In Corporate Crimes, Individual Accountability Is Elusive

News

The Department of Justice has filed over 46,000 cases against individuals for mortgage fraud since the Great Recession. Aside from Lee B. Farkas, former Chairman of Taylor, Bean & Whitaker serving a 30-year sentence, all of the other cases have been against low level employees who do not have any name recognition or even any responsibilities for much of their organizations.

http://lemonlimemoon.blogspot.com/2010/10/bailing-out-sunken-ships.html
from Leom Lime Moon at Blogspot

Explanation

The main take away is that managers really have no liabilities. The rationale seems to be that managers are not licensed professionals, so they don’t have a higher standard to meet. The main higher standard might be that a lack of knowledge absolves them of accountable because they do not have a professional’s training and certification. How could a non-professional be accountable for knowledge s/he has no knowledge about? A professional would be liable for knowing certain things about their work and if s/he doesn’t know, then the professional is accountable for not doing his/her job correctly.

Opinion

Here’s my stance on all this. The solution isn’t to prosecute non-professional managers for things they should have known. There is nothing in corporate charters that require managers to be professionals. (Here, I’m using the word professional in the traditional sense, a person who is licensed to practice a certain craft or use certain knowledge.) The solution is to make managing professionals a profession. Currently, banks are managed by people who don’t really know how to operate their own banks; they know how to manage the people who do. But shouldn’t they know how their bank operates? The answer, in my opinion, is “yes.”

So, while I don’t believe that bank holding companies need to be managed by professionals because what is needed at that level is quite different than individual bank units, these individual units should be managed by professionals in and of that field. Projecting out, what will happen in the future with this standard in place would be that future bank holding company executives will be a banker from those units.

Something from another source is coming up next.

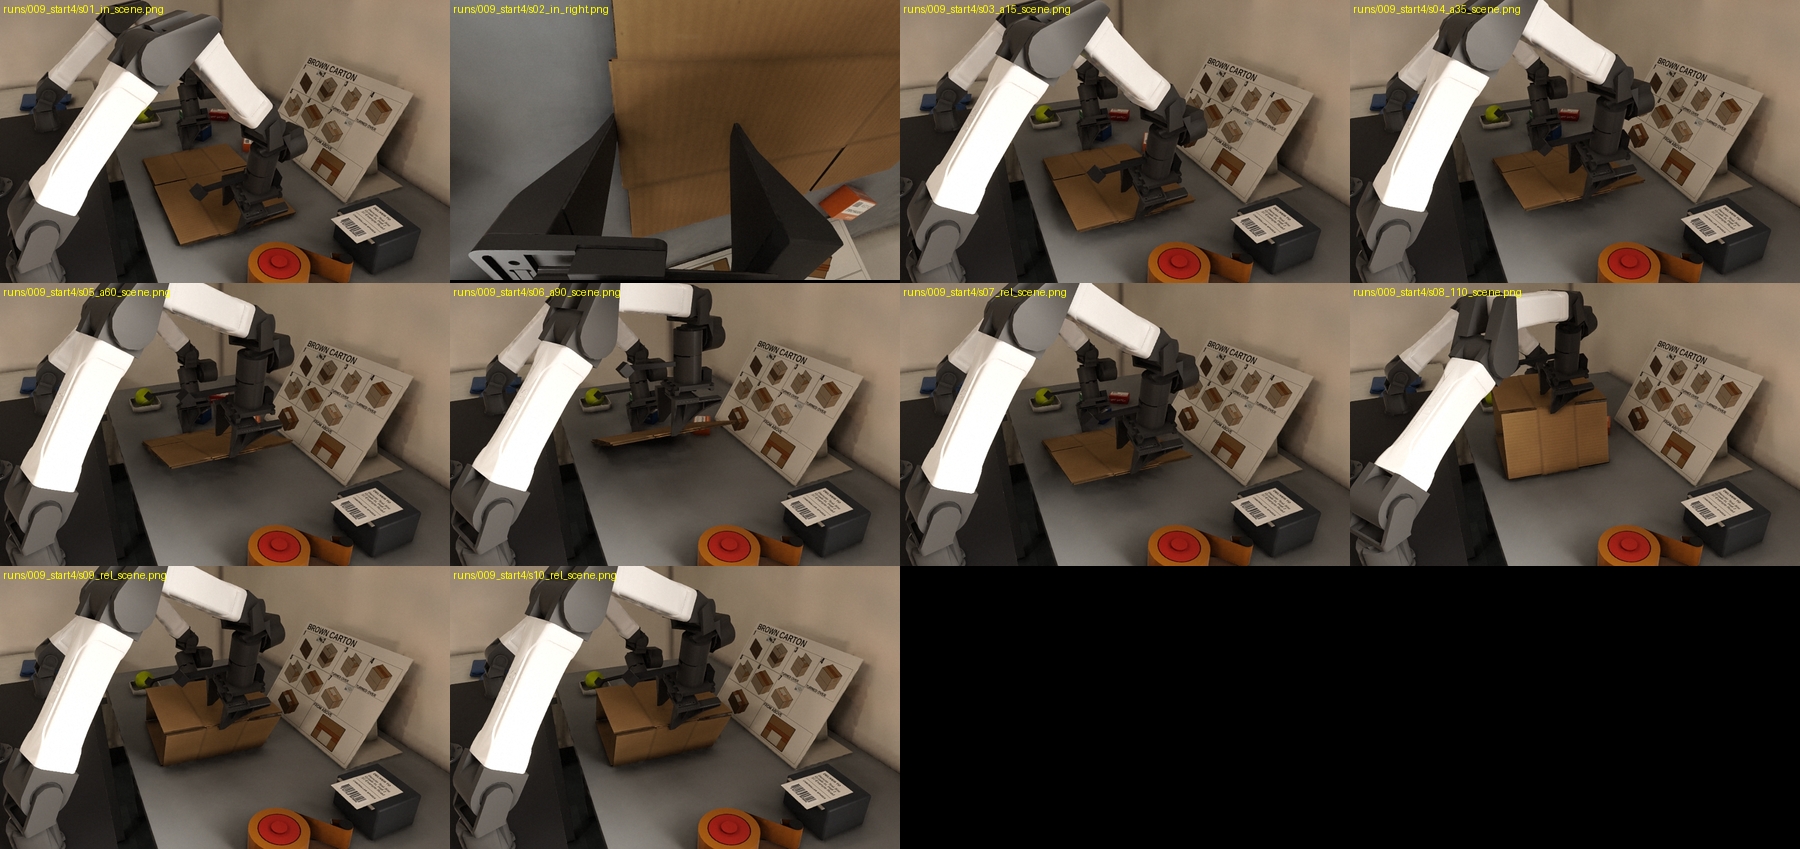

A small group of people have argued that bank executives are professionals because almost all of them come from investment banking backgrounds and they hold Series licenses from FINRA. The problem there is that taking away their license to sell securities does not bar them from managing a people who do, let alone other bank units. My solution would solve this for the most part because people will not be allowed to climb the ladder of another bank unit without that license required to practice in that bank unit.

Economically, what will happen is that this will allow large bank holding companies to exist. But this standard will force units to shrink and many more units be created. The pyramid will be at the state-level, and executives will be plucked from those levels. Large national banks may have multi-state regions but those will also be led by former state-level unit managers, making them at least accountable for maintaining the professional standards of one profession. Eventually, the only qualified national bank managers will be people who used to run banks.